In order to keep this introduction not too technical, we will not provide any groupoid-theoretic statement, however we will describe some of the ideas behind their group-theoretic analogues. Namely, we will explain how to obtain an algebraic characterization of stabilizers of vertices of $\Gamma^e$ in $G_\Gamma$ (see Proposition~\ref{prop:raag} for the version for groupoids), and an algebraic characterization of adjacency of vertices.

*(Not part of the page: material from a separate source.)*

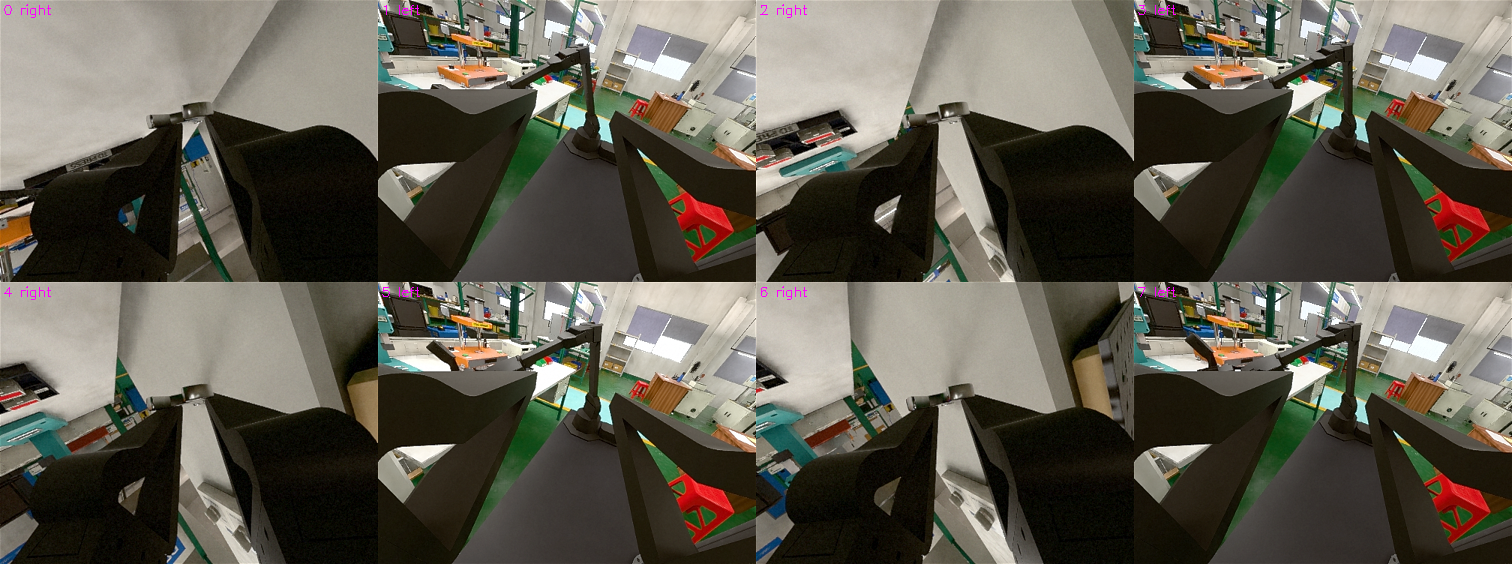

So let $v$ be a vertex in $\Gamma^e$ -- corresponding to a cyclic parabolic subgroup $Z_v$ of~$G_\Gamma$. The stabilizer of $v$ for the $G_\Gamma$-action on $\Gamma^e$ is the centralizer of $Z_v$. Classical work of Servatius \cite{Ser} ensures that this centralizer splits as a direct product $Z_v\times Z_v^{\perp}$, where $Z_v^{\perp}$ is a parabolic subgroup of $G_\Gamma$. More precisely, if $Z_v$ is conjugate to the standard cyclic subgroup associated to a vertex $\bar v$ of $\Gamma$, then $Z_v^{\perp}$ is conjugate to the standard parabolic subgroup associated to the link of $\bar v$ in $\Gamma$. The transvection-freeness assumption ensures that $Z_v^{\perp}$ is nonabelian. In fact the following holds.
\begin{enumerate}\renewcommand{\theenumi}{$*$}
\item\label{propertystar}
The centralizer $C_{G_\Gamma}(Z_v)$ is a nonamenable subgroup of $G_\Gamma$ that contains an infinite normal amenable subgroup. Among the subgroups of $G_\Gamma$, it is maximal with respect to this property.
\end{enumerate}
This is reminiscent of the characterization of centralizers of Dehn twists -- \ie stabilizers of isotopy classes of essential simple closed curves -- for finite-type mapping class groups. Property~\eqref{propertystar} is phrased on purpose in terms of \emph{amenability} and \emph{normality}, as these notions have groupoid-theoretic analogues -- in our proof, amenability is used to obtain invariant probability measures on the (compact) Roller boundary of the universal cover of the Salvetti complex, as will be explained below under the heading `Geometric tools'.\enlargethispage{.5\baselineskip}%
However (contrary to the case of the curve graph of a surface), Property~\eqref{propertystar} is not enough to characterize vertex stabilizers of $\Gamma^e$: indeed $G_\Gamma$ could also contain a maximal parabolic subgroup splitting as a direct product of two nonabelian subgroups $P_1\times P_2$ with trivial center, and in this case a subgroup of the form $\langle g\rangle \times P_2$ with~$g$ generic in~$P_1$, would also satisfy Property~\eqref{propertystar}. To distinguish these two types of subgroups, we~make the following observation: when $H=C_{G_\Gamma}(Z_v)$, the centralizer~$H'$ of any infinite amenable subgroup $Z'$ not commensurable to $Z_v$, will look very different from~$H$, in the sense that one can always find a nonamenable subgroup of~$H$ that intersects $H'$ trivially. On the other hand, when $H$ is of the form $\langle g\rangle \times P_2$ as above, by choosing $g'$ to be any other generic element of $P_1$, the centralizer $H'$ of $g'$ will be much closer to $H$, and in particular every nonamenable subgroup of $H'$ will have to intersect $P_2$, whence $H$, nontrivially. See assertion~\eqref{prop:raag2b} from Proposition~\ref{prop:raag} for the groupoid-theoretic version.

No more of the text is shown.